O Tribunal Regional do Trabalho da 8ª Região (TRT 8), que abrange Pará e Amapá, deu um passo importante para a realização do novo concurso TRT 8. A criação oficial da comissão responsável pelo planejamento do certame foi publicada em portaria no dia 24 de abril de 2026.
Com a equipe interna definida, o próximo desafio será contratar a banca organizadora por meio de dispensa de licitação. A estratégia visa acelerar o processo para que o edital seja lançado antes do vencimento da lista de aprovados do último concurso, previsto para fevereiro de 2027.
Comissão oficializada e funções imediatas
A presidente do TRT 8 nomeou o técnico judiciário Paulo André Pessoa da Silva como líder da comissão. Ao seu lado, atuam as analistas judiciárias Lia Martins Costa e Silva Cruz e Mariane Lima de Sales.
Este grupo ficará responsável por mapear o mercado de organizadoras, realizar consultas e indicar a empresa que apresentar a melhor relação custo-benefício para o tribunal. O processo será feito por dispensa de licitação, prevista para agilizar contratações em situações de prazo curto e interesse público.
A pressa do TRT 8 para realizar o concurso
O edital vigente permite convocar aprovados até o começo de 2027. Após esse período, o tribunal não poderá mais utilizar essa lista, o que pode acarretar em falta de pessoal. Por isso, o TRT 8 acelera a preparação do novo concurso para garantir a continuidade dos serviços aos moradores do Pará e Amapá.
Esse movimento acompanha a tendência de outros tribunais regionais. Recentemente, o TRT do Rio Grande do Sul avançou em discussões para inclusão de cotas para grupos minoritários no edital, contemplando pessoas trans, indígenas e quilombolas.
Próximos passos até o lançamento do edital
Após a definição da banca, a comissão negociará detalhes do concurso, como datas das inscrições, conteúdo programático, valor das taxas e cronograma das provas. Essas informações constarão no contrato celebrado com a organizadora e subsidiarão a elaboração do edital.

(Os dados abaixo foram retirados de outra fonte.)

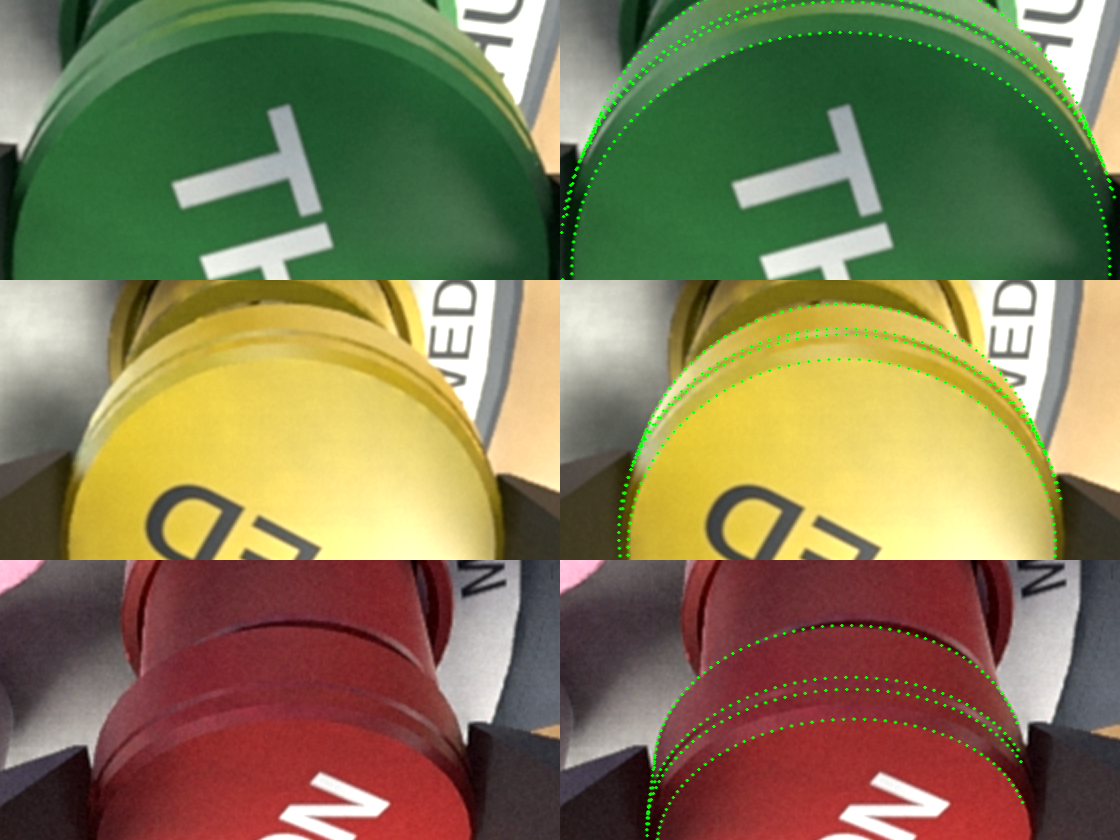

Embora o tribunal não tenha divulgado datas internas, a expectativa é que o procedimento seja finalizado ainda em 2026. Dessa forma, as provas poderão ocorrer com antecedência suficiente em relação ao encerramento da validade do último certame.
Para quem busca se preparar, é recomendável começar o estudo desde já. Os conteúdos geralmente exigidos para tribunais do trabalho incluem Língua Portuguesa, Direito do Trabalho, Processo do Trabalho, legislação específica e, em alguns cargos, noções de Tecnologia da Informação.
Contexto atual dos concursos em tribunais do trabalho
Enquanto o concurso TRT 8 progride, outros órgãos também movimentam o cenário nacional. No Norte, o Corpo de Bombeiros de Roraima confirmou a escolha da banca IDECAN e deve publicar edital em até um mês. Apesar de não ser tribunal, o certame reforça o mercado aquecido das seleções públicas federativas.
Exemplos municipais como a Prefeitura de Carlos Barbosa (RS) também oferecem vagas com salários atrativos, chegando a R$ 14,4 mil. Esses processos seletivos costumam ajudar os candidatos a manter rotina de estudos entre concursos maiores.
No âmbito estadual, o Banco de Desenvolvimento do Estado do Rio Grande do Sul (Badesul) marcou provas para 26 de abril de 2026, com remunerações que ultrapassam R$ 8,9 mil. O modelo de provas objetiva e discursiva é próximo ao encontrado em tribunais do trabalho.
Além disso, a política de cotas ganha destaque em diversos tribunais. O TRT do Rio Grande do Sul, por exemplo, iniciou estudos para reservar vagas a segmentos historicamente excluídos. Caso o TRT 8 adote algo semelhante, os candidatos devem ficar atentos às mudanças nas regras e documentação exigida.
Vale a pena disputar o concurso TRT 8?
O concurso TRT 8 oferece estabilidade e remuneração competitiva no serviço público, além de jornada equilibrada e oportunidade de crescimento funcional. Com o cronograma previsto para ser concluído até o fim de 2026, quem começar a preparação agora terá mais chance de garantir uma vaga.
Historicamente, o TRT 8 convoca mais aprovados do que o número inicial de vagas, o que é um ponto positivo para os candidatos. A formação da comissão demonstra a seriedade da administração do tribunal para manter o processo alinhado.
Segundo especialistas do EventiOZ, o ideal é mesclar estudo teórico, resolução constante de questões e simulados regulares. Essa combinação fortalece a preparação e ajuda a entender a dinâmica cobrada pelas bancas nos concursos para tribunais trabalhistas.